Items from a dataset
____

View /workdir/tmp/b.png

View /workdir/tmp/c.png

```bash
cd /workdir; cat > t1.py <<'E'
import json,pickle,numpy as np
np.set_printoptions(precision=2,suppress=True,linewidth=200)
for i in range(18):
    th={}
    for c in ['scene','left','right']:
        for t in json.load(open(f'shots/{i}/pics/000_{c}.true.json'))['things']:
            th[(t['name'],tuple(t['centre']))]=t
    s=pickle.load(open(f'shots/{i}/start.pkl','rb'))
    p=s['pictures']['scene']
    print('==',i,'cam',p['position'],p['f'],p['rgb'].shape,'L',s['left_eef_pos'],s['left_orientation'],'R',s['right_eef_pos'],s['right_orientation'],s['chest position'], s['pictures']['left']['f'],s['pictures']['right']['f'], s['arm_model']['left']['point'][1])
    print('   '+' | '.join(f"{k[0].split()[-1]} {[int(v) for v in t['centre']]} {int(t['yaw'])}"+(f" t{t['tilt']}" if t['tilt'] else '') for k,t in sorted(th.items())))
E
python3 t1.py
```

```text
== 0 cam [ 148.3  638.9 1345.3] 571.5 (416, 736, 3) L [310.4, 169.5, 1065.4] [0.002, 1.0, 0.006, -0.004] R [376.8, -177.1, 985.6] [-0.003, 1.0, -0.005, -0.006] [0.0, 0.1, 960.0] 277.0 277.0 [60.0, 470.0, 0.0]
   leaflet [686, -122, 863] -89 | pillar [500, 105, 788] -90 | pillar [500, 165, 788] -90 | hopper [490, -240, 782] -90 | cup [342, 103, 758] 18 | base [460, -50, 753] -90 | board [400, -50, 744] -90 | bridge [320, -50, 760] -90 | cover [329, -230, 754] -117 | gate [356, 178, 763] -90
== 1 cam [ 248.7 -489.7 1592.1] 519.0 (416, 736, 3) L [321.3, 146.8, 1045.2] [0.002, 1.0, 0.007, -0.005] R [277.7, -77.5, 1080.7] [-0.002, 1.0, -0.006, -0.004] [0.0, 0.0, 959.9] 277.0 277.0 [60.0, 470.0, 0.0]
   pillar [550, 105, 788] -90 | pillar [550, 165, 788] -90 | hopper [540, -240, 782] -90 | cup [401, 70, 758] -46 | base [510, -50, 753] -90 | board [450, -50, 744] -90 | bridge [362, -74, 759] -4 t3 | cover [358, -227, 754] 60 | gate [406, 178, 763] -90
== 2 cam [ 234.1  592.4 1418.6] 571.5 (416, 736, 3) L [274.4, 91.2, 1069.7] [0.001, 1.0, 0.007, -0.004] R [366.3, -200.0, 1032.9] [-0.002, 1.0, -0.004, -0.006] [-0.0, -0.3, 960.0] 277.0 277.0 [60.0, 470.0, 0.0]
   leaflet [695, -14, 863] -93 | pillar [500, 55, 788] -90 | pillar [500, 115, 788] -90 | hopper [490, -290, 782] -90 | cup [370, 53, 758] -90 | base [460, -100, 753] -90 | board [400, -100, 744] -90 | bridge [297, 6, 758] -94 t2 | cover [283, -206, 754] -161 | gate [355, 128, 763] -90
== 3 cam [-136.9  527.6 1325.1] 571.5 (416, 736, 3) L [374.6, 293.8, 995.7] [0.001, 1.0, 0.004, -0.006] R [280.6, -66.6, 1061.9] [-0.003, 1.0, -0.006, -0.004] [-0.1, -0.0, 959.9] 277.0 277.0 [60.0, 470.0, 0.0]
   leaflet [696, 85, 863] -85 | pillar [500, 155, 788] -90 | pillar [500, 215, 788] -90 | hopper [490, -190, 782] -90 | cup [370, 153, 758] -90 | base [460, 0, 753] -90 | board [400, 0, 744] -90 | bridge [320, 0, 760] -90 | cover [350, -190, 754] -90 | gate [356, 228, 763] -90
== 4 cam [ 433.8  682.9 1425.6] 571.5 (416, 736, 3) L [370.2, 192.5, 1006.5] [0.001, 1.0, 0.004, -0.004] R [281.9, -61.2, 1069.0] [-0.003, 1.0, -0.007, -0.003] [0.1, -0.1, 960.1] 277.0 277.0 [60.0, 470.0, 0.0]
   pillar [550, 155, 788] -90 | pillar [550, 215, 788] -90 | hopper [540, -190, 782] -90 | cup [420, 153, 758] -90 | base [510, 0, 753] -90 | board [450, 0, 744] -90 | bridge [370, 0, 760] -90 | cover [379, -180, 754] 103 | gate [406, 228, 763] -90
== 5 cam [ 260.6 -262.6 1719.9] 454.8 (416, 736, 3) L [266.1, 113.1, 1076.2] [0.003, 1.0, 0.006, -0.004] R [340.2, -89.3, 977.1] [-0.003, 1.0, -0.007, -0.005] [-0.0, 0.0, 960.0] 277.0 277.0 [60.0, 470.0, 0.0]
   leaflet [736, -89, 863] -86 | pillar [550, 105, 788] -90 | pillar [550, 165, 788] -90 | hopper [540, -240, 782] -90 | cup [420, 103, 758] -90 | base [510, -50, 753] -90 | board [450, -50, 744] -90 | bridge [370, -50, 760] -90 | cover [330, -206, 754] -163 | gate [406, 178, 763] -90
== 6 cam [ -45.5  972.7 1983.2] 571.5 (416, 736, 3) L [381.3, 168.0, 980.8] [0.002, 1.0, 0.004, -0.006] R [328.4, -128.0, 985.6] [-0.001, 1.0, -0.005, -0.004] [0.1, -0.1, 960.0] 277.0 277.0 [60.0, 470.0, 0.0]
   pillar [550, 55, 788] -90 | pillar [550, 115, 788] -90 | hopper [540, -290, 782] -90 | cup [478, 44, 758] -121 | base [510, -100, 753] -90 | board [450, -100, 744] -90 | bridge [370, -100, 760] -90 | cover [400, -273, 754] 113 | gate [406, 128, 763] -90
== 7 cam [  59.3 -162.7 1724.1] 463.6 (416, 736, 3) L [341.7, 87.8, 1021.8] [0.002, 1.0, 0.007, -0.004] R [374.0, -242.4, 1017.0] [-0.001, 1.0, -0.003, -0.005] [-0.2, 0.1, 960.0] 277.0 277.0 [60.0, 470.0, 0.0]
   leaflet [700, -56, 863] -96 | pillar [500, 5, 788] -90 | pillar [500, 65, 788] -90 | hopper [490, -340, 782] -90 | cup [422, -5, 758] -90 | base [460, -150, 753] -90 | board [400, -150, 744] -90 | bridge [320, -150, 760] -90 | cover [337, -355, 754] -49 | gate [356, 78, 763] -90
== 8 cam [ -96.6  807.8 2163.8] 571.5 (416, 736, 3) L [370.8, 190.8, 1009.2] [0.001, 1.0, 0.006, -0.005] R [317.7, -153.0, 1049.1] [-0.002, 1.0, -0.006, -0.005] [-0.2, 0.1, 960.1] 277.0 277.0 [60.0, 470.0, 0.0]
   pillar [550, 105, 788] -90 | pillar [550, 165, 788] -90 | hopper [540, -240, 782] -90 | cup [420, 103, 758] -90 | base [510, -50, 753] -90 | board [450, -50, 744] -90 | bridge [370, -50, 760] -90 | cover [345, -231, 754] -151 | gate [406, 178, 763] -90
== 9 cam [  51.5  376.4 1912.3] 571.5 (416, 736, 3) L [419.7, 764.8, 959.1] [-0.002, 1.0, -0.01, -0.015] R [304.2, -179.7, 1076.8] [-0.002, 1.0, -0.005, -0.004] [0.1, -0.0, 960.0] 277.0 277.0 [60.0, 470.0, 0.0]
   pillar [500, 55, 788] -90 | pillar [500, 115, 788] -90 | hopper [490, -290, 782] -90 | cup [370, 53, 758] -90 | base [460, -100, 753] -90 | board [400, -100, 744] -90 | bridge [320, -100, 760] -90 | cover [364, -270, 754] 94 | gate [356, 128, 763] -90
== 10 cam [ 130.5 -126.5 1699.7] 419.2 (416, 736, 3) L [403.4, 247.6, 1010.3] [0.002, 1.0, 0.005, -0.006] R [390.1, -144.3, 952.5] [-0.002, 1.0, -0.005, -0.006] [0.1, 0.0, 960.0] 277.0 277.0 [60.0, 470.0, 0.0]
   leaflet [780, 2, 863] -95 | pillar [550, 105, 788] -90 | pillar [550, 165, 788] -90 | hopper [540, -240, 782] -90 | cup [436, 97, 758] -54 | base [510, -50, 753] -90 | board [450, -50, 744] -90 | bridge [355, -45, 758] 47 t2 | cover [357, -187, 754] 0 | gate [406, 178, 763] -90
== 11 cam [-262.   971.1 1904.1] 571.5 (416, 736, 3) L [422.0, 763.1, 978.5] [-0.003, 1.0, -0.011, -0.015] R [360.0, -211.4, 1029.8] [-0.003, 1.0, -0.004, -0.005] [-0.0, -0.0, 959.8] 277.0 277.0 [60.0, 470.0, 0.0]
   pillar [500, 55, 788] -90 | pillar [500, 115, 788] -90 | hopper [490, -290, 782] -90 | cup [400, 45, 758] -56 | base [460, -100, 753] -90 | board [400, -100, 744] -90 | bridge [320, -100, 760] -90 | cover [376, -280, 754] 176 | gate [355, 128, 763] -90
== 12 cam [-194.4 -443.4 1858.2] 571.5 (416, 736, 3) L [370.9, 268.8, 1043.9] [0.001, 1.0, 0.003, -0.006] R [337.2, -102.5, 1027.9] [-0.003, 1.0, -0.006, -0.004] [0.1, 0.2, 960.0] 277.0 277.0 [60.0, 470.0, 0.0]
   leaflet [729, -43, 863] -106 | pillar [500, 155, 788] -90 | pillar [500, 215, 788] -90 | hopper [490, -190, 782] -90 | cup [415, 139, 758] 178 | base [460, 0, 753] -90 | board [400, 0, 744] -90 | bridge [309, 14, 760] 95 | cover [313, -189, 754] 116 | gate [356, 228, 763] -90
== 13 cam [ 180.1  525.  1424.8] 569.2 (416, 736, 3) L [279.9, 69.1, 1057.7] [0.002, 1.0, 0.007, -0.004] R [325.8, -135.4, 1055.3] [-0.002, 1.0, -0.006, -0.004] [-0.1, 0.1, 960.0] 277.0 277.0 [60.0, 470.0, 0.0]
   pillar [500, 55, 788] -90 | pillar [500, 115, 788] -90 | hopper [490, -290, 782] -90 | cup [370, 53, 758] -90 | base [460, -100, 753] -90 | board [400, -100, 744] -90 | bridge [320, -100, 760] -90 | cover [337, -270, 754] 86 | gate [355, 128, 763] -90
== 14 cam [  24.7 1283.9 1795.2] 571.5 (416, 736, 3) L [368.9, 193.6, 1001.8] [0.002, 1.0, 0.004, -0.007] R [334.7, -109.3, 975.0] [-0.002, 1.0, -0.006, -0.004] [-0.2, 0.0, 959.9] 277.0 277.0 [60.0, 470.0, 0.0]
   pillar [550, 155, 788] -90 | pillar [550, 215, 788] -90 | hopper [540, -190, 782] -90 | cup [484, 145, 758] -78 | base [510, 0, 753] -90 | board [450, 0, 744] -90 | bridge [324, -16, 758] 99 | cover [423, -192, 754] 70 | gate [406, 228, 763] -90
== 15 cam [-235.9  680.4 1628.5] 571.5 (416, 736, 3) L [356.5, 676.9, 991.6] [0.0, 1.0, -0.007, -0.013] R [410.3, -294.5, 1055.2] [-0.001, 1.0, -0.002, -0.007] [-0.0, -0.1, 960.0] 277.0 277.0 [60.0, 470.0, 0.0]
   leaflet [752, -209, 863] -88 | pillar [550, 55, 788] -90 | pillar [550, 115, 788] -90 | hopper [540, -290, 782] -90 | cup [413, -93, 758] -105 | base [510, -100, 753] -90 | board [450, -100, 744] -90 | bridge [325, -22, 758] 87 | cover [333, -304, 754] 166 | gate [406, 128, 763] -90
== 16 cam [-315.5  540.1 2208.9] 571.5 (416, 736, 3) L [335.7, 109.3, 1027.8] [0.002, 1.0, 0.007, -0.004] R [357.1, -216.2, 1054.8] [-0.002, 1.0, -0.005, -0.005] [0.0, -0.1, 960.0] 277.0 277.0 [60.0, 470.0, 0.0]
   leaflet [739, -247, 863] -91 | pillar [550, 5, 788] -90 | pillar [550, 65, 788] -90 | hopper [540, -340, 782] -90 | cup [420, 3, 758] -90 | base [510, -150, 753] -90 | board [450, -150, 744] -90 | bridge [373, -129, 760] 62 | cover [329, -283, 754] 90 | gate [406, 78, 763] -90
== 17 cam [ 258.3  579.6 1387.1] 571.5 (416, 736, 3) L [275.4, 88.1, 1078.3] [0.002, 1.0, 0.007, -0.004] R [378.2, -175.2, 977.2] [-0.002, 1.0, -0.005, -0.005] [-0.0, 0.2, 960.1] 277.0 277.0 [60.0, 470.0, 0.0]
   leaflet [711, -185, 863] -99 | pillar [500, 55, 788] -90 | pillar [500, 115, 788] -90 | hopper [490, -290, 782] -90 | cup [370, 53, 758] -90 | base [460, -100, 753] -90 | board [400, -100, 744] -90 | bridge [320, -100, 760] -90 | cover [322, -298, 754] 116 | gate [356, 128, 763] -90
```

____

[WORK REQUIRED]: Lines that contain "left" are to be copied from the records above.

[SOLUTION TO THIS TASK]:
    for c in ['scene','left','right']:
    print('==',i,'cam',p['position'],p['f'],p['rgb'].shape,'L',s['left_eef_pos'],s['left_orientation'],'R',s['right_eef_pos'],s['right_orientation'],s['chest position'], s['pictures']['left']['f'],s['pictures']['right']['f'], s['arm_model']['left']['point'][1])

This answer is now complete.